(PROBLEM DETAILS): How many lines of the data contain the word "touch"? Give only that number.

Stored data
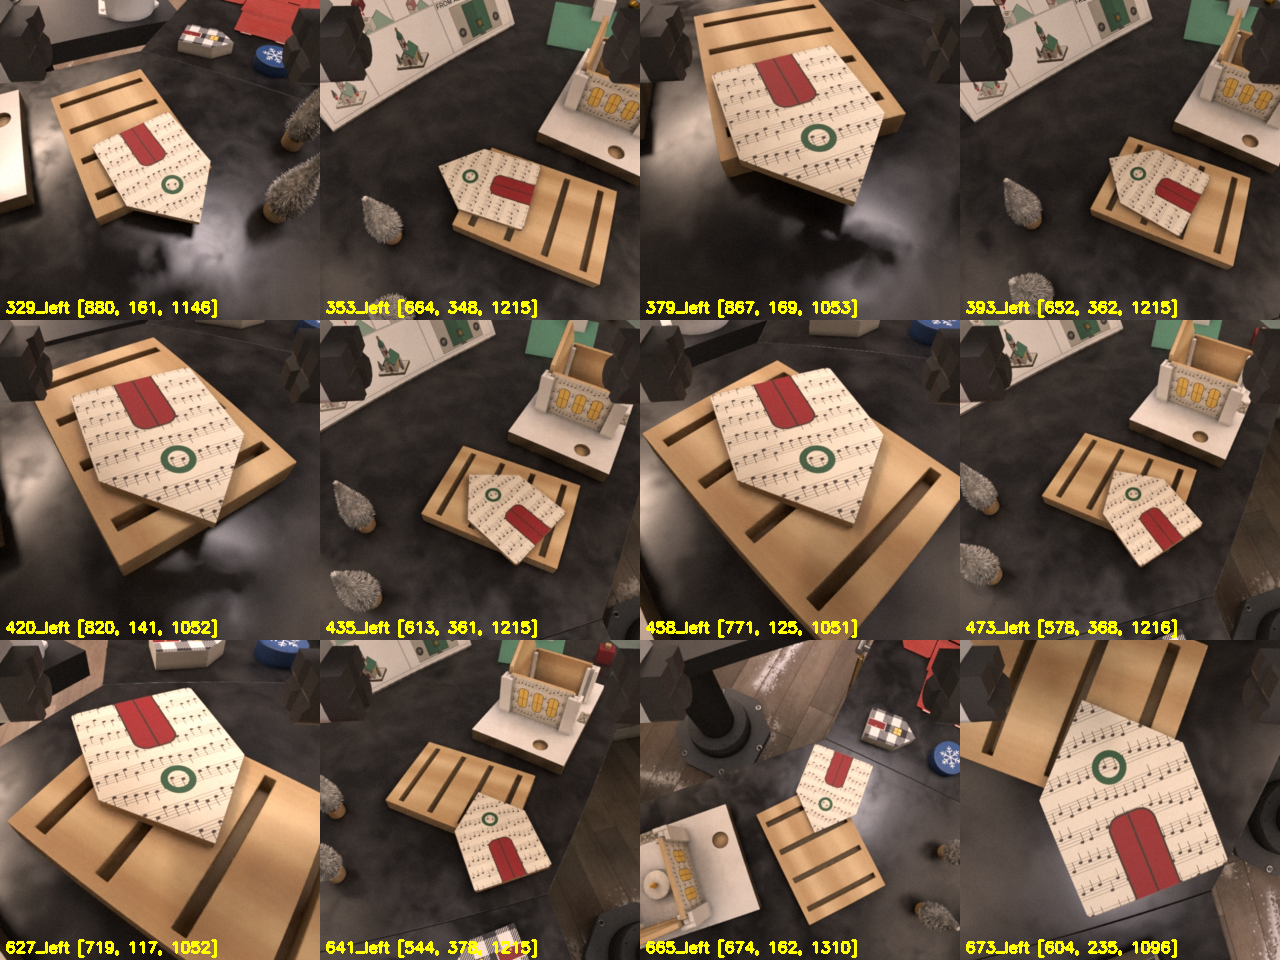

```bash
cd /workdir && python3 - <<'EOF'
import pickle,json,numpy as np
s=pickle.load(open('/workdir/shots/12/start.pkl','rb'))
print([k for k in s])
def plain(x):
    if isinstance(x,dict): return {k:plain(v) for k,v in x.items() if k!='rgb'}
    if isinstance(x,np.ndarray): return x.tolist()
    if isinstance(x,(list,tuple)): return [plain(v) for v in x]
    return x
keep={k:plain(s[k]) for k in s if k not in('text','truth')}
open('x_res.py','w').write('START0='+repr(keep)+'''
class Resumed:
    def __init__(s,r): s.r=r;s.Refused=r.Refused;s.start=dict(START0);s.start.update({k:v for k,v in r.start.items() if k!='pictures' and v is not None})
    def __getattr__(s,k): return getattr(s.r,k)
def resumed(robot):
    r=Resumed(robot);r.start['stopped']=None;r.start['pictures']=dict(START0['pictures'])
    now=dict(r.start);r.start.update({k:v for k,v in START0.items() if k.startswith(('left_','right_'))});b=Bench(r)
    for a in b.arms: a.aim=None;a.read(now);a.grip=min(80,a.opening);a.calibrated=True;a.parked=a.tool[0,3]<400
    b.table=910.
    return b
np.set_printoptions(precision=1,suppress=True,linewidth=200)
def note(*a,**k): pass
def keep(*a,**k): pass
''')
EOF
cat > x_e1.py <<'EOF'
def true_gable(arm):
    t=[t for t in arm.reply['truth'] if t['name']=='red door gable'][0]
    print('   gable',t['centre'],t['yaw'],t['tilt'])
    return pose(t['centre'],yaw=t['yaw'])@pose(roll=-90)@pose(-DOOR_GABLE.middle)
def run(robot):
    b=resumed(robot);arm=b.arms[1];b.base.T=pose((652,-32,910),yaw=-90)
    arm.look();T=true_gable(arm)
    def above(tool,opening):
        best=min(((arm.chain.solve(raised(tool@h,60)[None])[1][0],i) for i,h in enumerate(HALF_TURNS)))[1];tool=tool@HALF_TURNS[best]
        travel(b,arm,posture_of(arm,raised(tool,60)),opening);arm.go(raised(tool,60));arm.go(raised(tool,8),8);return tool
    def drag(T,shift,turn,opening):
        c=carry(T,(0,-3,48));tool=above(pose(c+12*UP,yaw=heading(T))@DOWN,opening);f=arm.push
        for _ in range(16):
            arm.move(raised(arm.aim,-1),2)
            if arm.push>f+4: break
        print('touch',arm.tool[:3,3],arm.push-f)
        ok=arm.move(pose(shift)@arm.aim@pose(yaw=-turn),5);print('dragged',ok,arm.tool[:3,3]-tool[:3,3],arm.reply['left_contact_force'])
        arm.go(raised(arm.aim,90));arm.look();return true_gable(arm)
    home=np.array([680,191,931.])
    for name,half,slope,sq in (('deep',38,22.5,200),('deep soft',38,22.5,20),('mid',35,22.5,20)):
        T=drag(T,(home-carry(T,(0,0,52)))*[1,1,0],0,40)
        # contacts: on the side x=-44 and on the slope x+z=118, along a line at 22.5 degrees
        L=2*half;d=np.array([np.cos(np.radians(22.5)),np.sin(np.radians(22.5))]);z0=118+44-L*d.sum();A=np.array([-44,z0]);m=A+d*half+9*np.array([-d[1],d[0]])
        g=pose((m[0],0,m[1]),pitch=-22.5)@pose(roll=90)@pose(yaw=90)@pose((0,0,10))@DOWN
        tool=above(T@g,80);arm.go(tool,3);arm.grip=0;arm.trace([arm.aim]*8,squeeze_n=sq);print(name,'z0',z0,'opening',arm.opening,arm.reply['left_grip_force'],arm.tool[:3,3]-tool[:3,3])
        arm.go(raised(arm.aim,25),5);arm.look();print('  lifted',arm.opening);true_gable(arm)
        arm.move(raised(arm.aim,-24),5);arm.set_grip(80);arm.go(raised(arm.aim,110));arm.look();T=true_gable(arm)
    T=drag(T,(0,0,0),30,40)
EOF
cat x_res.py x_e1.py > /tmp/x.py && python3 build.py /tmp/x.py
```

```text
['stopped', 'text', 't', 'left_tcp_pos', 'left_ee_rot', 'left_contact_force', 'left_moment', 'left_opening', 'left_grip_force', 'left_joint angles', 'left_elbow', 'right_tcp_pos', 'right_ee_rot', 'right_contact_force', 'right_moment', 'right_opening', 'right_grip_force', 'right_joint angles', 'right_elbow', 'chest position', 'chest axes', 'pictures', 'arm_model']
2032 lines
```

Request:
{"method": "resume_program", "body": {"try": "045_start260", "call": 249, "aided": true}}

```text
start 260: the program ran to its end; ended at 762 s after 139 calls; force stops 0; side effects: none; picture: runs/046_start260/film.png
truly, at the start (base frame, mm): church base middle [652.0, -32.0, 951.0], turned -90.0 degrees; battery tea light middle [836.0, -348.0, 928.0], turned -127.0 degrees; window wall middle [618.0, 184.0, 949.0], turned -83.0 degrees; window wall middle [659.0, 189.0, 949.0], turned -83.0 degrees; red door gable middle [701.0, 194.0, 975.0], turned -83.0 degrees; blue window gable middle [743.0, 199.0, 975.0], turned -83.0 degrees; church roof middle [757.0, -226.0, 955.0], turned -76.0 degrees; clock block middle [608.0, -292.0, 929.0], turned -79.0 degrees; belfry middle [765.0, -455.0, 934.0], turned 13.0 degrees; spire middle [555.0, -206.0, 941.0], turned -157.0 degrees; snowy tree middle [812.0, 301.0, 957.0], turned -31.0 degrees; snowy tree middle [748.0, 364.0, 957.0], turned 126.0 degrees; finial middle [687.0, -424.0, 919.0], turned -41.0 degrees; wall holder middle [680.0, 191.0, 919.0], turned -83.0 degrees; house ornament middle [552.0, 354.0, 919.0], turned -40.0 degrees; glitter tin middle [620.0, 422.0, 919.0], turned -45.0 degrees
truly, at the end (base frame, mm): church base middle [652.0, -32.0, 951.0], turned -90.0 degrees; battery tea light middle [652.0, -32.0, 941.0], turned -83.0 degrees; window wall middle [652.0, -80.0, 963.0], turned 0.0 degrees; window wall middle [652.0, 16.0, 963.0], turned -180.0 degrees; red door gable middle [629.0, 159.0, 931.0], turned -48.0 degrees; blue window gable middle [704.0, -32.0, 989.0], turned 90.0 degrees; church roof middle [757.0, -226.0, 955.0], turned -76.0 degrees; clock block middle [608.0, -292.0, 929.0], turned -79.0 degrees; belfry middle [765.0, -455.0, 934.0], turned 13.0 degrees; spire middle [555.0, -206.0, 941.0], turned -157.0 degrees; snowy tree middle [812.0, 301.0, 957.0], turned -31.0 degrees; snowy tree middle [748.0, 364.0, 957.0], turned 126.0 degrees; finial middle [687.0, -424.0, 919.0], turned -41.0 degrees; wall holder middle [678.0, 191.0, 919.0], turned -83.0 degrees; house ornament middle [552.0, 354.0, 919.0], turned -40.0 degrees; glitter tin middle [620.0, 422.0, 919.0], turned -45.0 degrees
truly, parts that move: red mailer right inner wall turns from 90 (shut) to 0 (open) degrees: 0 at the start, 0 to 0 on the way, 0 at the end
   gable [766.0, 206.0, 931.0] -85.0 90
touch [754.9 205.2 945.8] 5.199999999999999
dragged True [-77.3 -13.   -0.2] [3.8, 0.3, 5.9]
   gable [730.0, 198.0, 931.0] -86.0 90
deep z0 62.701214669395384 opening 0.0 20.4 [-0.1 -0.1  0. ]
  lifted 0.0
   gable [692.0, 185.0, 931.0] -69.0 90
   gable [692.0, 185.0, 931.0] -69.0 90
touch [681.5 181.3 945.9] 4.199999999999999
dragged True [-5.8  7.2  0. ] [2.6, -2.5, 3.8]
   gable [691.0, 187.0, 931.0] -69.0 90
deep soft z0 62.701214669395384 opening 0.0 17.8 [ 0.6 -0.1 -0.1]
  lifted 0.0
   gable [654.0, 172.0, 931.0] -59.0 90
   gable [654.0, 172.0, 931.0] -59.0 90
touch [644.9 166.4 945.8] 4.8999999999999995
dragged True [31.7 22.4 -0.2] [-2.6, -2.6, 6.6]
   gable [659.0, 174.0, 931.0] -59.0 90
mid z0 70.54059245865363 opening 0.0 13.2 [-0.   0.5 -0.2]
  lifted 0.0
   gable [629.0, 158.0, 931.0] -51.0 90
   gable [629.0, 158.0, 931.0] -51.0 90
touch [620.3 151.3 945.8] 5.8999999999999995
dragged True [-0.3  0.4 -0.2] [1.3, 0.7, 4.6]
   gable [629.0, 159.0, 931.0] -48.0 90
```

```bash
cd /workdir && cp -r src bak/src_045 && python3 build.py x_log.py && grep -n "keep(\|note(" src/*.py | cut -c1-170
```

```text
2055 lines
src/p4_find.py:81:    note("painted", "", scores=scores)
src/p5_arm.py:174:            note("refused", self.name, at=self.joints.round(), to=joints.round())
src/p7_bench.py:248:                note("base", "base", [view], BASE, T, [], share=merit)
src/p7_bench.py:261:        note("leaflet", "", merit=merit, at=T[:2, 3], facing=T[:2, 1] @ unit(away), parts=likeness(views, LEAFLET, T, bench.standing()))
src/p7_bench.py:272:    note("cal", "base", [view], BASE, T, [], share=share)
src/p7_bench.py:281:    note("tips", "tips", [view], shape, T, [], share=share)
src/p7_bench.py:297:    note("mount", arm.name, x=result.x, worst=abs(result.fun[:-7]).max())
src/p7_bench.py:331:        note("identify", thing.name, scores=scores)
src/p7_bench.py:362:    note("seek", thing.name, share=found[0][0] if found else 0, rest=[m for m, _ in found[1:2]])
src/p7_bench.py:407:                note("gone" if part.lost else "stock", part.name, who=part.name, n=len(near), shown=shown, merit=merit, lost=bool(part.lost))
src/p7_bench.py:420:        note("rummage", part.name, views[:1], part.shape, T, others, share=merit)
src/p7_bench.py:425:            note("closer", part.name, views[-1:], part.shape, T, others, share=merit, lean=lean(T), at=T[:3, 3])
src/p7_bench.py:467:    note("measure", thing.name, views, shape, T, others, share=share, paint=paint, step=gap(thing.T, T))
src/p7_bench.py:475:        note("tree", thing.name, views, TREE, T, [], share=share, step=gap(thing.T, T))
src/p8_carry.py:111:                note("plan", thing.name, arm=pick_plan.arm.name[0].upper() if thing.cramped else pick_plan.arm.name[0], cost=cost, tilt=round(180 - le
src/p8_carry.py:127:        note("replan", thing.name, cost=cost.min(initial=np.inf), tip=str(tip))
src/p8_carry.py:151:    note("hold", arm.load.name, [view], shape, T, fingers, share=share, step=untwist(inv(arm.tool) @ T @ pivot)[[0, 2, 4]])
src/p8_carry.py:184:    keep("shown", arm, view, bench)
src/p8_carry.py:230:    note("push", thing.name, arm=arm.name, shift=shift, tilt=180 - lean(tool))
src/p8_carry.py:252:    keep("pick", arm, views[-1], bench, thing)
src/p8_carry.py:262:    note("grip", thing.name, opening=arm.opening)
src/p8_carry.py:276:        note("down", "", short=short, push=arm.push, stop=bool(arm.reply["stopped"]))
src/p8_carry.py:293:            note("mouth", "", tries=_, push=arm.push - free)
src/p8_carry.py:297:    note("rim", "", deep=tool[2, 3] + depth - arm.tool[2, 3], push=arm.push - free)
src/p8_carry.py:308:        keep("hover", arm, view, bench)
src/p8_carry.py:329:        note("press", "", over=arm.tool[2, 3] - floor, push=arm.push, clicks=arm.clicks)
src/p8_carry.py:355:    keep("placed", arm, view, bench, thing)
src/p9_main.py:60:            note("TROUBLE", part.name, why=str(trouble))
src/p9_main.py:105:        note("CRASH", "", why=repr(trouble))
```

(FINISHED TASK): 5